Researchers defined that MMP inhibitors may reduce pathologic tissue degradation and favorably influence healing after rotator cuff repair [7,26]. Bedi et al. investigated the effect of MMP inhibition after rotator cuff repair in a rat model and reported that MMPs are most active at the immediate postoperative period. They demonstrated that MMP activity returned to basal levels and was less susceptible to inhibition by doxycycline at the 4 weeks postoperatively [21].
The objective of the present study was to determine the effect of doxycycline in the shoulder joint in a diabetic rat model. However, we could not demonstrate any histopathological difference in the shoulder joints of the doxycycline-treated diabetic rats. Our study had several limitations. Our main limitation, it seems that the length of diabetes (3 weeks) is clearly not enough to induce any negative effects on the shoulder joint. This time should be longer to show any negative effect of the shoulder joint. Another limitation, we applied doxycycline only for 2 weeks. Time-dependent activity of the MMP inhibitors could be studied in larger groups.
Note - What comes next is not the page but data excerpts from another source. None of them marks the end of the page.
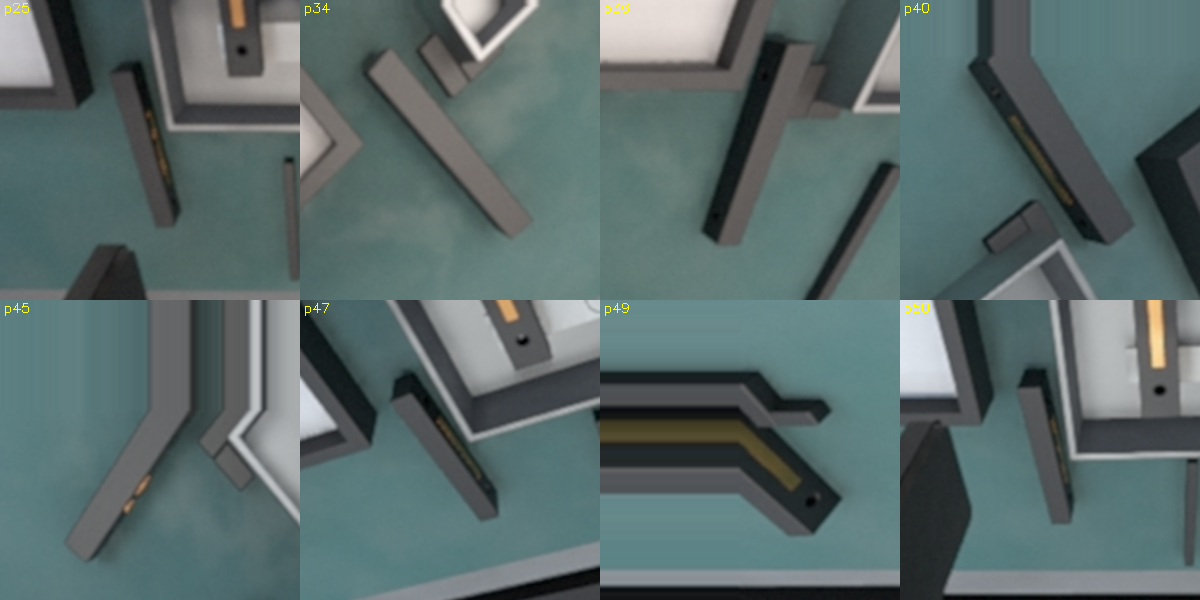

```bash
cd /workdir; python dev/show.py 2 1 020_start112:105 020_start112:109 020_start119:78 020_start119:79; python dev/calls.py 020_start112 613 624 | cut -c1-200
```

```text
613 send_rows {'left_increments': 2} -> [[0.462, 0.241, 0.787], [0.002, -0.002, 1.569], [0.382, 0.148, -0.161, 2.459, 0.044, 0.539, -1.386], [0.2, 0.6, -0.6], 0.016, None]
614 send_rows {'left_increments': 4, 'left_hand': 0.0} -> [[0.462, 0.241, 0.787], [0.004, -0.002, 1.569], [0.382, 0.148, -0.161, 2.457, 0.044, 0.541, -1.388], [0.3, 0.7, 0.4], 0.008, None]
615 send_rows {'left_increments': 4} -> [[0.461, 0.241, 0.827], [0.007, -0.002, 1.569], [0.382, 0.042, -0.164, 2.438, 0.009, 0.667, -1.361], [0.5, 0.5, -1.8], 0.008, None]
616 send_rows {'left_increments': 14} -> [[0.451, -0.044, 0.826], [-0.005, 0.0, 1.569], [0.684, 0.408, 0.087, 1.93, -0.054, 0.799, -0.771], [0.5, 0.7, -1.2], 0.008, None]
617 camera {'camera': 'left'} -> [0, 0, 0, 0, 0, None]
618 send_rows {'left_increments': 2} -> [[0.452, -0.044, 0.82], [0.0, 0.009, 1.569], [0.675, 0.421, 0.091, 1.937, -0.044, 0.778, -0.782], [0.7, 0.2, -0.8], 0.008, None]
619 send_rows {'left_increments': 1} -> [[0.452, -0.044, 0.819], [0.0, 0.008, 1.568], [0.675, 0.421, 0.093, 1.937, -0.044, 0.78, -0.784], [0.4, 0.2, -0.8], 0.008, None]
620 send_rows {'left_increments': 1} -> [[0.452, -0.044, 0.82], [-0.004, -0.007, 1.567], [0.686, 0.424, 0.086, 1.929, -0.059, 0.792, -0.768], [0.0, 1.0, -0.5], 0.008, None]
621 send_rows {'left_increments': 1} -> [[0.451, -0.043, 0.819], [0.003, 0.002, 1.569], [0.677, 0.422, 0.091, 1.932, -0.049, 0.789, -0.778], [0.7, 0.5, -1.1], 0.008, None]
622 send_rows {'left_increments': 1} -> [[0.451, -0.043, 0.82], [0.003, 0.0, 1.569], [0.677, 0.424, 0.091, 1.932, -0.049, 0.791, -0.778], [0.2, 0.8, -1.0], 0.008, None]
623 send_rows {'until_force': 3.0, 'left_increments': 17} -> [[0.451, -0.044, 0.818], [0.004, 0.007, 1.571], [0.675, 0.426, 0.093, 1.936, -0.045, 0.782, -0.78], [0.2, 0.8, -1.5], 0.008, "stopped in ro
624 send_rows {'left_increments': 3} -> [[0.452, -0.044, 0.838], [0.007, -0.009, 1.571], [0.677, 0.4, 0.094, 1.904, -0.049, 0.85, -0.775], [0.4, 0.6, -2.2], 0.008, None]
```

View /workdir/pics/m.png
In conclusion, despite the considerable correlative evidence relating extracellular matrix glycation to diabetes, little is known of how extracellular modification. Biological modulation of the activity of endogenous MMPs to basal levels may reduce pathological tissue degeneration in the diabetic shoulder joint in humans. Further studies with larger groups are needed to define the mechanism(s) of MMP inhibitors in shoulder joint pathologies due to chronic diabetes.